С христианской простотой дело обстоит так же непросто, как с христианским смирением: знаете, Иоанн Богослов говорит нам: «Мы теперь дети Божии, но еще не открылось, что будем. Знаем только, что, когда откроется, будем подобны Ему, потому что увидим Его, как Он есть» (I Ио. 3, 2), — тут и храбрый человек должен бы просто испугаться, однако когда мы, не дай Бог, ханжим, говоря про смирение, мы норовим сделать лицо поскучнее, а безбожник ворчит свое: «Да из вас рабов хотят сделать!» Что делать — не слышим. А ведь людям, которые вправду пробуют верить, что они уже сейчас дети Божии, а потом будет то, чего заранее и вообразить нельзя, просто необходимо жестко «смирять себя», чтобы не свихнуться. Как все ценное, например, любовь, культура, творчество, — вера опасна; поскольку она ценнее всего остального, она опаснее всего остального. С высоты опаснее падать, чем выше, тем опаснее. Христианство открывает такую перспективу, какой не открывает ни одна религия; но эта перспектива уравновешивается предупреждениями о возможности иллюзий («прелести»), требованиями духовной трезвенности и смирения. Не надо думать, будто господа атеисты первыми открыли, что религиозная жизнь, практикуемая не по разуму, может вызвать страшное помрачение рассудка и нравственного сознания. Не вольнодумцы додумались до мысли, что утративший духовные ориентиры верующий может быть куда опаснее любого неверующего. Никто не знал этого лучше и не описал точнее, чем классики православной аскетической традиции. То, что называется смирением, — единственное средство избежать сумасшествия. Но это именно средство для совсем иной цели.

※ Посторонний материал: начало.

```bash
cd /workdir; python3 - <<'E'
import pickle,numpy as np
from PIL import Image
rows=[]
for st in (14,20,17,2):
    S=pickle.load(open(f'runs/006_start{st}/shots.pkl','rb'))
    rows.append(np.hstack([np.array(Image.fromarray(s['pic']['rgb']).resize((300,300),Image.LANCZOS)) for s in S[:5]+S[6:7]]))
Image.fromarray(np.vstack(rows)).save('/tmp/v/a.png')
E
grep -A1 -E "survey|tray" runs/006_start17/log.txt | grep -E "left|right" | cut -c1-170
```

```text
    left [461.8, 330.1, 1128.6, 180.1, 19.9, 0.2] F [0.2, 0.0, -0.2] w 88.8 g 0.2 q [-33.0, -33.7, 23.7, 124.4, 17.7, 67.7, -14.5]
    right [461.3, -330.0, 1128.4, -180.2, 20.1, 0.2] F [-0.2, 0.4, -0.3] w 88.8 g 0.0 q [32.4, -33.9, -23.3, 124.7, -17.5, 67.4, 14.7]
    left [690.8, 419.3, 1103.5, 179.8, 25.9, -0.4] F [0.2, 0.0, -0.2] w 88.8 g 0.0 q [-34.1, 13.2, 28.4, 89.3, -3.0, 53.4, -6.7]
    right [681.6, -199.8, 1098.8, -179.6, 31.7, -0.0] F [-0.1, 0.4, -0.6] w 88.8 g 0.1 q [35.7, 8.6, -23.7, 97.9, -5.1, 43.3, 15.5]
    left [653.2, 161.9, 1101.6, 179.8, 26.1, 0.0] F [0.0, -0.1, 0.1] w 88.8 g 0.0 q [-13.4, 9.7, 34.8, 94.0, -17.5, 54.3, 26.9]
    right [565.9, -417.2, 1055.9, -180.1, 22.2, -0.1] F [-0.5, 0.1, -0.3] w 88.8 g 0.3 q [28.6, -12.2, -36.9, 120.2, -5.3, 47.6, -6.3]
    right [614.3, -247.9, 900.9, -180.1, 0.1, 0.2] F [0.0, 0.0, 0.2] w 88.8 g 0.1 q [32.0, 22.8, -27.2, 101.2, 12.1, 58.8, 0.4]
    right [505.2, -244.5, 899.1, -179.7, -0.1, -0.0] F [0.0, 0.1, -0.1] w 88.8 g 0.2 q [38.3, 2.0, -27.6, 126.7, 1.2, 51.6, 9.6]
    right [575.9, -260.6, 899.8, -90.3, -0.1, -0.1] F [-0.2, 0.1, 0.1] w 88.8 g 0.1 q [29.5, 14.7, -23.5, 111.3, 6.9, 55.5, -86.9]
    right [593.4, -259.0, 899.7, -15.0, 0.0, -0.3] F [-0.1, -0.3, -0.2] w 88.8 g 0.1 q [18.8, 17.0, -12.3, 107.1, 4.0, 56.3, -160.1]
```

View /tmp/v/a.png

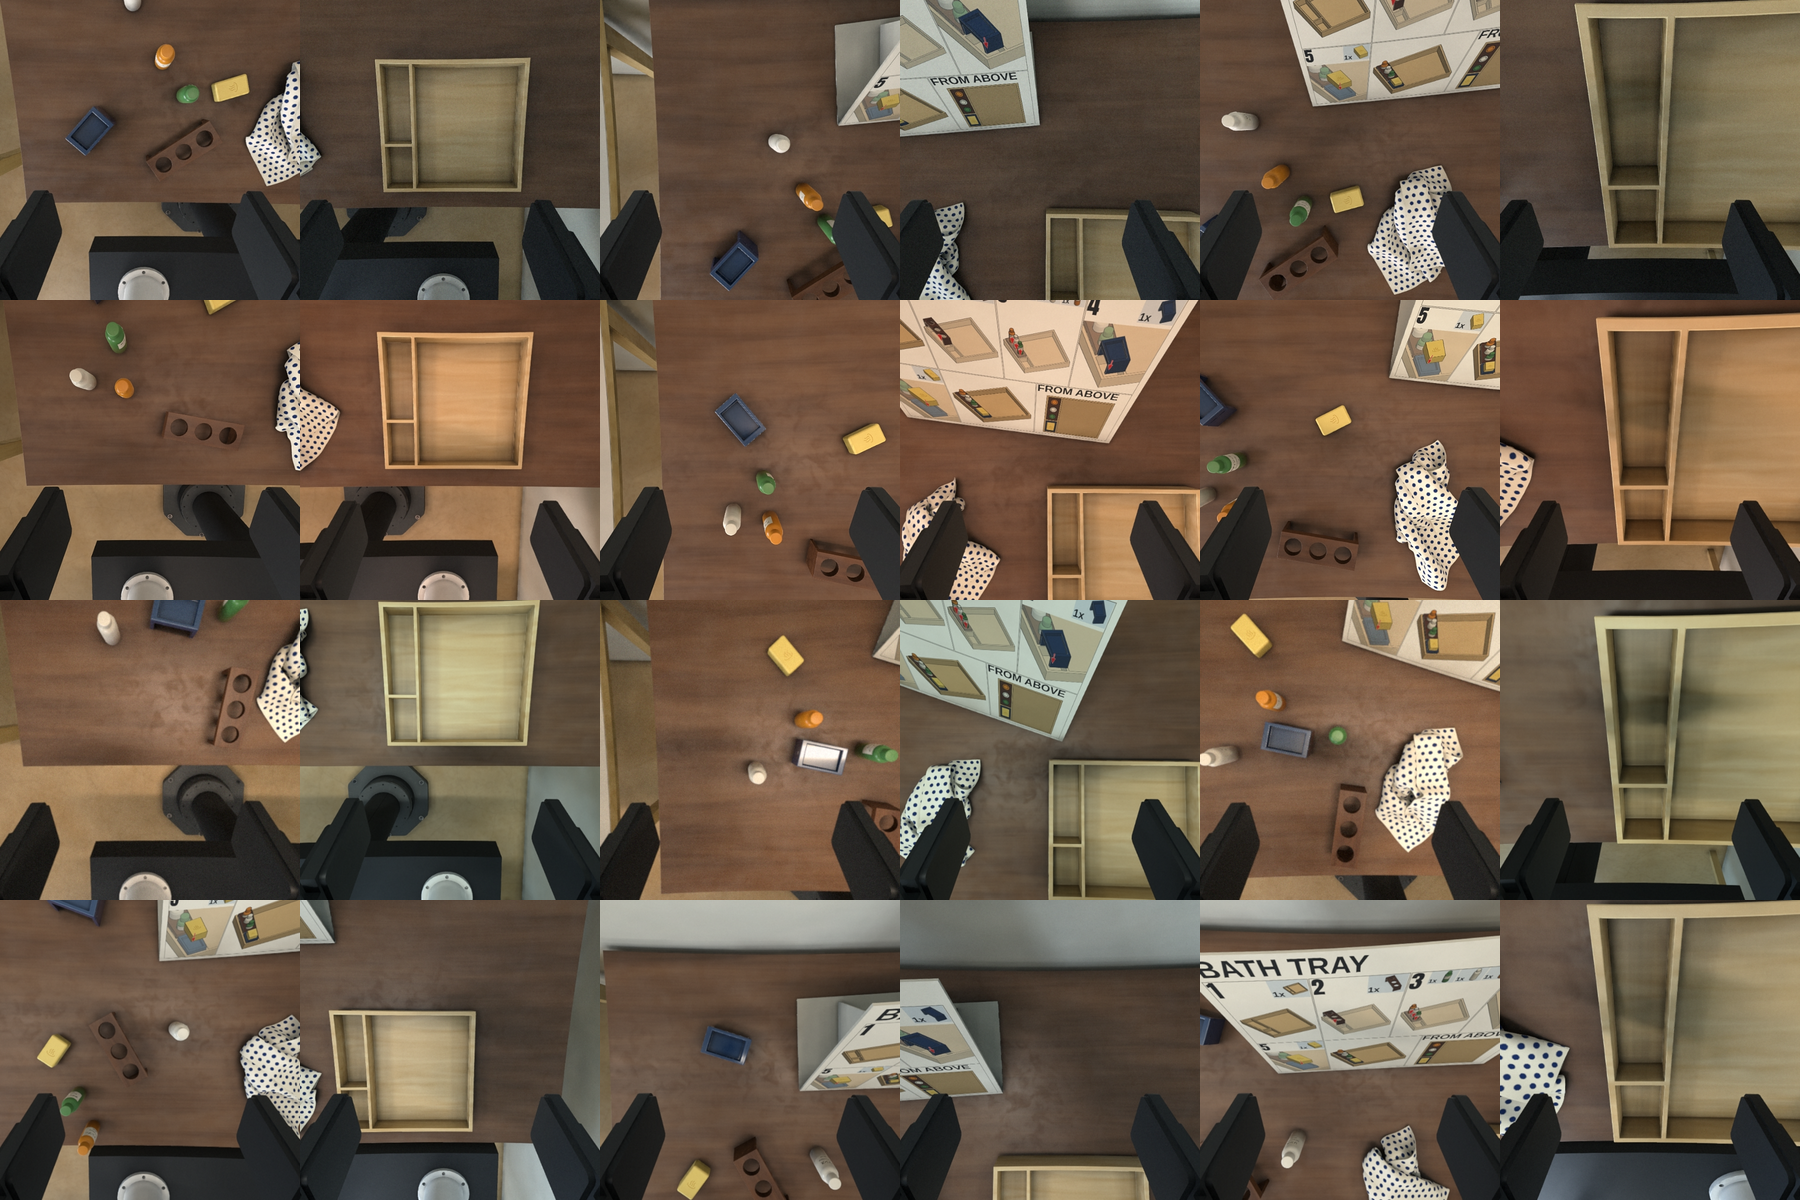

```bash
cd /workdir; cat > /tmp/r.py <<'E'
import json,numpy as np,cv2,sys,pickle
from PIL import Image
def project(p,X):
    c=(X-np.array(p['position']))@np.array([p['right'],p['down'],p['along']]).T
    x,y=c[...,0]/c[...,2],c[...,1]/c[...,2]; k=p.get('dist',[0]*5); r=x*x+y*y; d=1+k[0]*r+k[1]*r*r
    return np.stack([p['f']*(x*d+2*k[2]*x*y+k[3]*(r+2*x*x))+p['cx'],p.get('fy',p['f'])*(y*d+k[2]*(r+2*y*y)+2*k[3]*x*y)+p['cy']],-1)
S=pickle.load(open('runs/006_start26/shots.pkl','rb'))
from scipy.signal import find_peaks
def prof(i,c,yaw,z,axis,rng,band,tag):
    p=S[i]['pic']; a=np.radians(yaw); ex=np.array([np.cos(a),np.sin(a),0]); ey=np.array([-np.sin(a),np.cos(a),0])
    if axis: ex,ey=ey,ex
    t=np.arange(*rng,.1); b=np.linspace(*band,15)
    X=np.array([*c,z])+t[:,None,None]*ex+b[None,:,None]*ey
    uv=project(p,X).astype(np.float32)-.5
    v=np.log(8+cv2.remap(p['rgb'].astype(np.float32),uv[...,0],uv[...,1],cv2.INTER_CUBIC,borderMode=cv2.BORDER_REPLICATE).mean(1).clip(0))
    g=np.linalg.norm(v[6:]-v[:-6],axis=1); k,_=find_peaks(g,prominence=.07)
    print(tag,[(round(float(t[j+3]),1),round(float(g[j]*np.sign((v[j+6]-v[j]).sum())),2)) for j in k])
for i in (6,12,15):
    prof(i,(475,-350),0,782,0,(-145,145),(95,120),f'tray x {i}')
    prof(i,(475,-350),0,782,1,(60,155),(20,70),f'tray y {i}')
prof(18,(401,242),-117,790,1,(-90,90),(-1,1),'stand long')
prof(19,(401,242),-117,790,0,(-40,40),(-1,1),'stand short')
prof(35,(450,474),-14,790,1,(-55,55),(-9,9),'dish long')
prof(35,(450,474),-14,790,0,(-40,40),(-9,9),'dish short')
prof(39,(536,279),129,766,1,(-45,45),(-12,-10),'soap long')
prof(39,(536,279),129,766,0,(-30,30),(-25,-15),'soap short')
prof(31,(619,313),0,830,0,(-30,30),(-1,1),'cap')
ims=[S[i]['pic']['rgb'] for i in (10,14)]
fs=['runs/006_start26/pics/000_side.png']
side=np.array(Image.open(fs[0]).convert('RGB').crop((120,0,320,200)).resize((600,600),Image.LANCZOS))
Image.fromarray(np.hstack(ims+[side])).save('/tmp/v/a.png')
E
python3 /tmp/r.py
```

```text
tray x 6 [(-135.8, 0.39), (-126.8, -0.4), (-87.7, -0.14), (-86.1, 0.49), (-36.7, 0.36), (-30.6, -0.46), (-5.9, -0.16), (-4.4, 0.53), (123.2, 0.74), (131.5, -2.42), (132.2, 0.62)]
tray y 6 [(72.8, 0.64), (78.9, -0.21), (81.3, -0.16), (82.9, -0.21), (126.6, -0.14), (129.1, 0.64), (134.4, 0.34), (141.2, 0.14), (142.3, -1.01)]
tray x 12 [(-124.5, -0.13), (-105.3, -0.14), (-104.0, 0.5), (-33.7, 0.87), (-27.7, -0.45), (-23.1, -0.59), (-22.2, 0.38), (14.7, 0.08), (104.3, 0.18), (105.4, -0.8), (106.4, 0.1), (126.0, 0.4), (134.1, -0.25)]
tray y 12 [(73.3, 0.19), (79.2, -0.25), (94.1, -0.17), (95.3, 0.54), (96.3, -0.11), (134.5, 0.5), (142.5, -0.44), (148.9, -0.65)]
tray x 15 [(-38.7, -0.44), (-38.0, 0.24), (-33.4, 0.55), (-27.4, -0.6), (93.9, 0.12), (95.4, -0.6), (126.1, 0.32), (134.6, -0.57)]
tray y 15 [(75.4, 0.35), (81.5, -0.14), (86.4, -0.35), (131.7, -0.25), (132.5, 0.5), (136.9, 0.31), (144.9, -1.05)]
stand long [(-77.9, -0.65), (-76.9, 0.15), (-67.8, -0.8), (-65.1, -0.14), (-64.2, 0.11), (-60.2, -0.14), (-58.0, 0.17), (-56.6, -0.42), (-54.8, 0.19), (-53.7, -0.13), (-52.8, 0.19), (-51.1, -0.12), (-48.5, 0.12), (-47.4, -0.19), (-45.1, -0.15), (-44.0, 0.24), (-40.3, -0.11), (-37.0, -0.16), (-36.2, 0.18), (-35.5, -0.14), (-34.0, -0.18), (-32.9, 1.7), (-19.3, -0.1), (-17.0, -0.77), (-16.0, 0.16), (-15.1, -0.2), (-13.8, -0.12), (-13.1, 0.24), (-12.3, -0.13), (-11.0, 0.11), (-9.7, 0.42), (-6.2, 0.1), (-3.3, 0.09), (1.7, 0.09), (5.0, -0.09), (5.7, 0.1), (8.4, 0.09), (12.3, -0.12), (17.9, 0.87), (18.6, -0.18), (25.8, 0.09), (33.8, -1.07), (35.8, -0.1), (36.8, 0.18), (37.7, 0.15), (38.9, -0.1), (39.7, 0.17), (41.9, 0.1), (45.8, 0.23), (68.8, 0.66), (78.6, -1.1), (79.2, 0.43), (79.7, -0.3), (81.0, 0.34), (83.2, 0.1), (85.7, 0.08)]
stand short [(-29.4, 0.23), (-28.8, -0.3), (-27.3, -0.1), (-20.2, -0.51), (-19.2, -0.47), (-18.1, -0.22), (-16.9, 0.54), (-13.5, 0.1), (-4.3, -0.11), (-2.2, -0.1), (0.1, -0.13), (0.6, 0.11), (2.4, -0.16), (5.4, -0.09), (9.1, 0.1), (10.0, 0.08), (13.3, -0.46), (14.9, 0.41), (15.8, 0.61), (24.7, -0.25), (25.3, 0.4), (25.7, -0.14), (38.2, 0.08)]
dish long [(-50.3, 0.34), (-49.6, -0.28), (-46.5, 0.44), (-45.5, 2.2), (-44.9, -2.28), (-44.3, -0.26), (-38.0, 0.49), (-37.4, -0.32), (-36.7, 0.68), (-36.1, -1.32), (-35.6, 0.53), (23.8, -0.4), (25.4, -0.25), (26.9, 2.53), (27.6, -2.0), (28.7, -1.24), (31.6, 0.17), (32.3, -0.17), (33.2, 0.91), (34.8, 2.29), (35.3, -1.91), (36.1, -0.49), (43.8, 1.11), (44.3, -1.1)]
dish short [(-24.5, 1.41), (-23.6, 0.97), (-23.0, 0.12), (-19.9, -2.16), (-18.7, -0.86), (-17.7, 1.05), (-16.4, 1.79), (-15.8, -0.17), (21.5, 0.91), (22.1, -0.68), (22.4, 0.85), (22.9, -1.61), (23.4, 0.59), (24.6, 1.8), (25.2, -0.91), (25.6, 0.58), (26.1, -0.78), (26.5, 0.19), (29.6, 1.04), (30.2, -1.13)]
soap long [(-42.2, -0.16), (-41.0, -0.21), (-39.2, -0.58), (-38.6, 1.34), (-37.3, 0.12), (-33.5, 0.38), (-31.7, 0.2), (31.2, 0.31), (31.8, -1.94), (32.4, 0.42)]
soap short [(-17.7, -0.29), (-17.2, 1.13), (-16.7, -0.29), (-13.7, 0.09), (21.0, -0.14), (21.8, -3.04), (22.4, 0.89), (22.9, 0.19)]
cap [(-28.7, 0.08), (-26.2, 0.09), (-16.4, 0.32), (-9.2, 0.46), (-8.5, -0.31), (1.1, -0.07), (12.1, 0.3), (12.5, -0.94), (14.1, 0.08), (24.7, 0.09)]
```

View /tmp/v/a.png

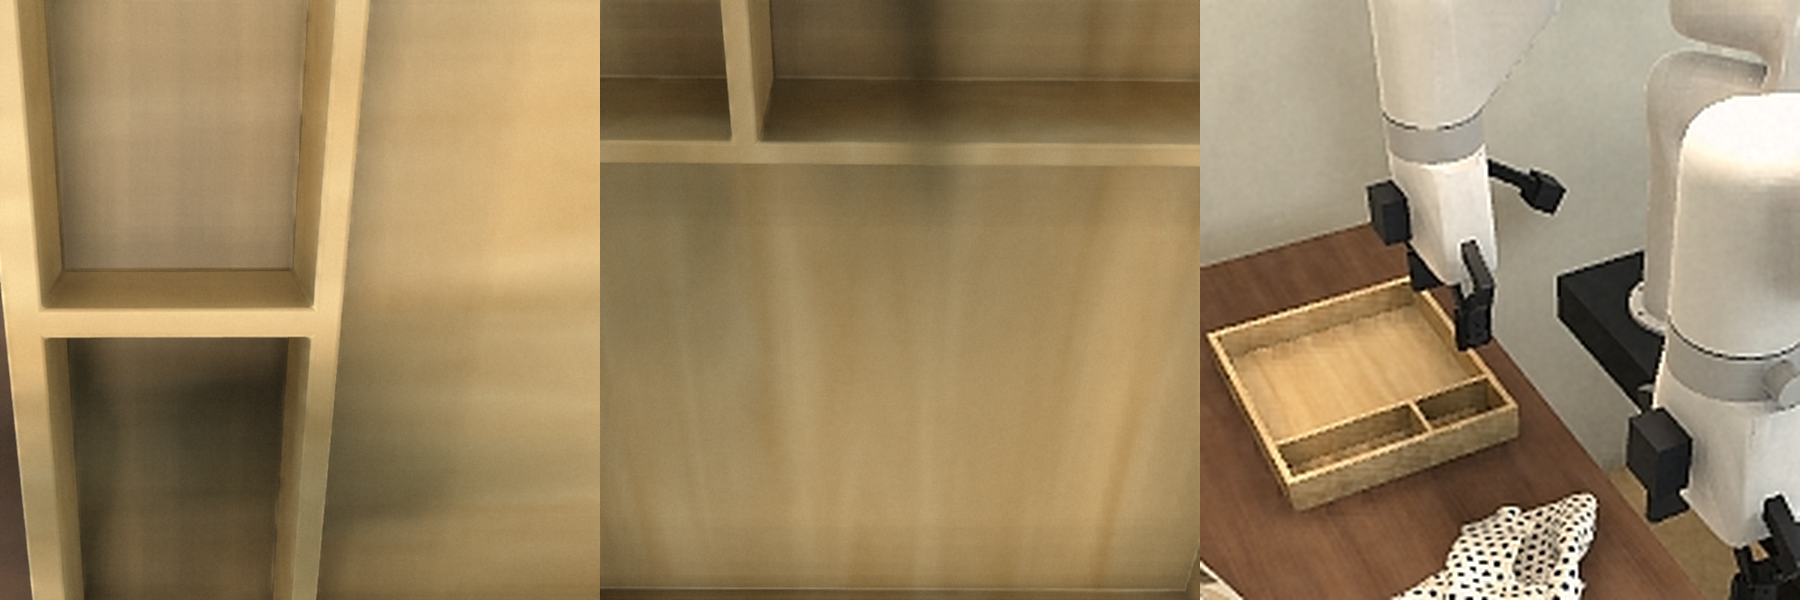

Вы спросили, что мне дает вера. Могу ответить только так: да все! Всему весело распускаться и цвести в этой укрывающей тени — и радостям встречи с другим человеком, и радостям уединения. (Вы знаете, образ Божьей тени, в которой укрывается человек, — очень важная составляющая библейской метафорики, как это и понятно, если иметь в виду климат Святой Земли, в переводах это притушевывается.)
— Как Вы думаете, почему в духовных поисках молодого поколения во всем мире такое большое место стали занимать философские и религиозно-мистические учения Востока? Почему многие россияне уходят в другие религии? Означает ли это, что нравственный опыт христианства себя исчерпал?
— Ну, что-что, а увлечение, о котором Вы говорите, не ново ни для Запада, ни — по меньшей мере с 60-х годов, не говоря о временах влияния г-жи Блаватской — для нас. Но, разумеется, по причинам нарастающей глобализации Восток за это время, так сказать, физически приблизился… Ряд моментов способствует повышенно романтическому обаянию религий Востока. О них узнают не от бабушки, а из ученой книжки. Они, какой бы развитой ни была их метафизика, существенно более — повторю это еще раз — одноплановы, чем христианство. Вот пример: буддизм рассматривает как полноценную жизнь для своих верующих только монашество — и это понятно; конфуцианство очень высоко ставит отца семейства, не видя в безбрачии проку, — и это тоже понятно; но когда христианство возводит брак на ступень таинства и прямо-таки подобия отношений Христа и Церкви, ставя при этом монашеский подвиг еще, еще выше, — такое понять действительно трудно. Недаром в ранней Церкви развитие аскетического пыла вызвало те поползновения судить о брачной жизни как о христианстве второго сорта, которые были осуждены на соборе в Ганграх Пафлагонских. Нравственный опыт христианства — полнее и сложнее; как раз поэтому его труднее вместить.
— Почему, на Ваш взгляд, интерес россиян к православию среди активных групп населения сейчас явно угасает? Что нужно сделать для того, чтобы в полной мере был реализован творческий потенциал Церкви, и она стала привлекательной для всех жаждущих слова Истины?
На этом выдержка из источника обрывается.